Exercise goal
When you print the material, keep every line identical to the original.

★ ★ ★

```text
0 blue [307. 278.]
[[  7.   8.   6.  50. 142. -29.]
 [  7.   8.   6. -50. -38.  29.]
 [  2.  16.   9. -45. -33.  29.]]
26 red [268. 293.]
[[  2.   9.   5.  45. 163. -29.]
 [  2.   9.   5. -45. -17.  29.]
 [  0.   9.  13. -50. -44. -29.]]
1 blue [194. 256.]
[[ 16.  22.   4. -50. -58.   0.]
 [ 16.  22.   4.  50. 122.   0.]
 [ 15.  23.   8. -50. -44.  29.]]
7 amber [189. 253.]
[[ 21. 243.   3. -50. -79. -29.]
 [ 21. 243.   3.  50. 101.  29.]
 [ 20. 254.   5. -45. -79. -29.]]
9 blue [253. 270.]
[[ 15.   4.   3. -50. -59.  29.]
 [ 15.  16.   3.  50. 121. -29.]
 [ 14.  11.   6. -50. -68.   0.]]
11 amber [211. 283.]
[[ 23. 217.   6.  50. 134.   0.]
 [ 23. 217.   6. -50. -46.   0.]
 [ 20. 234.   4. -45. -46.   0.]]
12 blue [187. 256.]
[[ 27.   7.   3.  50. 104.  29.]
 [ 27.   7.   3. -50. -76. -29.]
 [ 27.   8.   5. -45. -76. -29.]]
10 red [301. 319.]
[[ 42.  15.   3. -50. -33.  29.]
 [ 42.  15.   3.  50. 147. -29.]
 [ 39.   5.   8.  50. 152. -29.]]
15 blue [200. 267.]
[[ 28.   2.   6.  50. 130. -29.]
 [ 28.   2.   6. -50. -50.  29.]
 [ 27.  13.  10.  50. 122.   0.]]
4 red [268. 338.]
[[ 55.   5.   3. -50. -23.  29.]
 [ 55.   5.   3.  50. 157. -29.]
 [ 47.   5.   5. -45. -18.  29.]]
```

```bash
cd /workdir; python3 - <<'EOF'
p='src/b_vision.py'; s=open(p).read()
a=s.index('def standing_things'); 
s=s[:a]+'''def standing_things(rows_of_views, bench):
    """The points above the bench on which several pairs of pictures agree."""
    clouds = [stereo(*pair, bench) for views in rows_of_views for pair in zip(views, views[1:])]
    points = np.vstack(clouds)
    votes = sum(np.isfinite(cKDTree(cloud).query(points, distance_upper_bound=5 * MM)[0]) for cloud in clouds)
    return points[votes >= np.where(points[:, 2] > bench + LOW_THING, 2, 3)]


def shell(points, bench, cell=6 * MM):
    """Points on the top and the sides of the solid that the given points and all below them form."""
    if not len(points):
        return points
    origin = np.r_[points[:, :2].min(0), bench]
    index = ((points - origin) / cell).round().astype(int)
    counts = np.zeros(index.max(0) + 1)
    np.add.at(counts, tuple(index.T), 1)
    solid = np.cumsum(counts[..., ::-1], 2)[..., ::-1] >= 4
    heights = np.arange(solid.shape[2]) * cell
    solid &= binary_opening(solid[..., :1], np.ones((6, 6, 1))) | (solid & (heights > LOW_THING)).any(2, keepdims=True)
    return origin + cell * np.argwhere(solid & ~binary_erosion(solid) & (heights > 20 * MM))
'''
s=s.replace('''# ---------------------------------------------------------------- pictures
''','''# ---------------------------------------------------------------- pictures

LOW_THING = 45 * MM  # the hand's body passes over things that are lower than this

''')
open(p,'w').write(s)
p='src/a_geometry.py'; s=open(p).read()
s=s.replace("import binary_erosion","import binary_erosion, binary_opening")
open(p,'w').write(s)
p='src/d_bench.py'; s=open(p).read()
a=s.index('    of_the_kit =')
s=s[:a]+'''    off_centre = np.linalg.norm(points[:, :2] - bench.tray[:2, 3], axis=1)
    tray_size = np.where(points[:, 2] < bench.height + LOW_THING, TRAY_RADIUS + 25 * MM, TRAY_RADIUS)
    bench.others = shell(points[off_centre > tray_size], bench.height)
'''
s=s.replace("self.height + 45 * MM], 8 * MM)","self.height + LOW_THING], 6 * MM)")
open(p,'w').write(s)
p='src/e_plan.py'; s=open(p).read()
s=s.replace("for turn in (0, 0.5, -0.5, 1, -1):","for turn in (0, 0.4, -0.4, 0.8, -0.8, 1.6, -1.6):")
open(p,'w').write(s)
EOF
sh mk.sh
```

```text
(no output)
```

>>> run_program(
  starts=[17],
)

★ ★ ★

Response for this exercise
```text
0 blue [307. 278.]
[[  7.   8.   6.  50. 142. -29.]
 [  7.   8.   6. -50. -38.  29.]
 [  2.  16.   9. -45. -33.  29.]]
26 red [268. 293.]
[[  2.   9.   5.  45. 163. -29.]
 [  2.   9.   5. -45. -17.  29.]
 [  0.   9.  13. -50. -44. -29.]]
1 blue [194. 256.]
[[ 16.  22.   4. -50. -58.   0.]
 [ 16.  22.   4.  50. 122.   0.]
 [ 15.  23.   8. -50. -44.  29.]]
7 amber [189. 253.]
[[ 21. 243.   3. -50. -79. -29.]
 [ 21. 243.   3.  50. 101.  29.]
 [ 20. 254.   5. -45. -79. -29.]]
9 blue [253. 270.]
[[ 15.   4.   3. -50. -59.  29.]
 [ 15.  16.   3.  50. 121. -29.]
 [ 14.  11.   6. -50. -68.   0.]]
11 amber [211. 283.]
[[ 23. 217.   6.  50. 134.   0.]
 [ 23. 217.   6. -50. -46.   0.]
 [ 20. 234.   4. -45. -46.   0.]]
12 blue [187. 256.]
[[ 27.   7.   3.  50. 104.  29.]
 [ 27.   7.   3. -50. -76. -29.]
 [ 27.   8.   5. -45. -76. -29.]]
10 red [301. 319.]
[[ 42.  15.   3. -50. -33.  29.]
 [ 42.  15.   3.  50. 147. -29.]
 [ 39.   5.   8.  50. 152. -29.]]
15 blue [200. 267.]
[[ 28.   2.   6.  50. 130. -29.]
 [ 28.   2.   6. -50. -50.  29.]
 [ 27.  13.  10.  50. 122.   0.]]
4 red [268. 338.]
[[ 55.   5.   3. -50. -23.  29.]
 [ 55.   5.   3.  50. 157. -29.]
 [ 47.   5.   5. -45. -18.  29.]]
```

```bash
cd /workdir; python3 - <<'EOF'
p='src/b_vision.py'; s=open(p).read()
a=s.index('def standing_things'); 
s=s[:a]+'''def standing_things(rows_of_views, bench):
    """The points above the bench on which several pairs of pictures agree."""
    clouds = [stereo(*pair, bench) for views in rows_of_views for pair in zip(views, views[1:])]
    points = np.vstack(clouds)
    votes = sum(np.isfinite(cKDTree(cloud).query(points, distance_upper_bound=5 * MM)[0]) for cloud in clouds)
    return points[votes >= np.where(points[:, 2] > bench + LOW_THING, 2, 3)]


def shell(points, bench, cell=6 * MM):
    """Points on the top and the sides of the solid that the given points and all below them form."""
    if not len(points):
        return points
    origin = np.r_[points[:, :2].min(0), bench]
    index = ((points - origin) / cell).round().astype(int)
    counts = np.zeros(index.max(0) + 1)
    np.add.at(counts, tuple(index.T), 1)
    solid = np.cumsum(counts[..., ::-1], 2)[..., ::-1] >= 4
    heights = np.arange(solid.shape[2]) * cell
    solid &= binary_opening(solid[..., :1], np.ones((6, 6, 1))) | (solid & (heights > LOW_THING)).any(2, keepdims=True)
    return origin + cell * np.argwhere(solid & ~binary_erosion(solid) & (heights > 20 * MM))
'''
s=s.replace('''# ---------------------------------------------------------------- pictures
''','''# ---------------------------------------------------------------- pictures

LOW_THING = 45 * MM  # the hand's body passes over things that are lower than this

''')
open(p,'w').write(s)
p='src/a_geometry.py'; s=open(p).read()
s=s.replace("import binary_erosion","import binary_erosion, binary_opening")
open(p,'w').write(s)
p='src/d_bench.py'; s=open(p).read()
a=s.index('    of_the_kit =')
s=s[:a]+'''    off_centre = np.linalg.norm(points[:, :2] - bench.tray[:2, 3], axis=1)
    tray_size = np.where(points[:, 2] < bench.height + LOW_THING, TRAY_RADIUS + 25 * MM, TRAY_RADIUS)
    bench.others = shell(points[off_centre > tray_size], bench.height)
'''
s=s.replace("self.height + 45 * MM], 8 * MM)","self.height + LOW_THING], 6 * MM)")
open(p,'w').write(s)
p='src/e_plan.py'; s=open(p).read()
s=s.replace("for turn in (0, 0.5, -0.5, 1, -1):","for turn in (0, 0.4, -0.4, 0.8, -0.8, 1.6, -1.6):")
open(p,'w').write(s)
EOF
sh mk.sh
```

```text
(no output)
```

>>> run_program(
  starts=[17],
)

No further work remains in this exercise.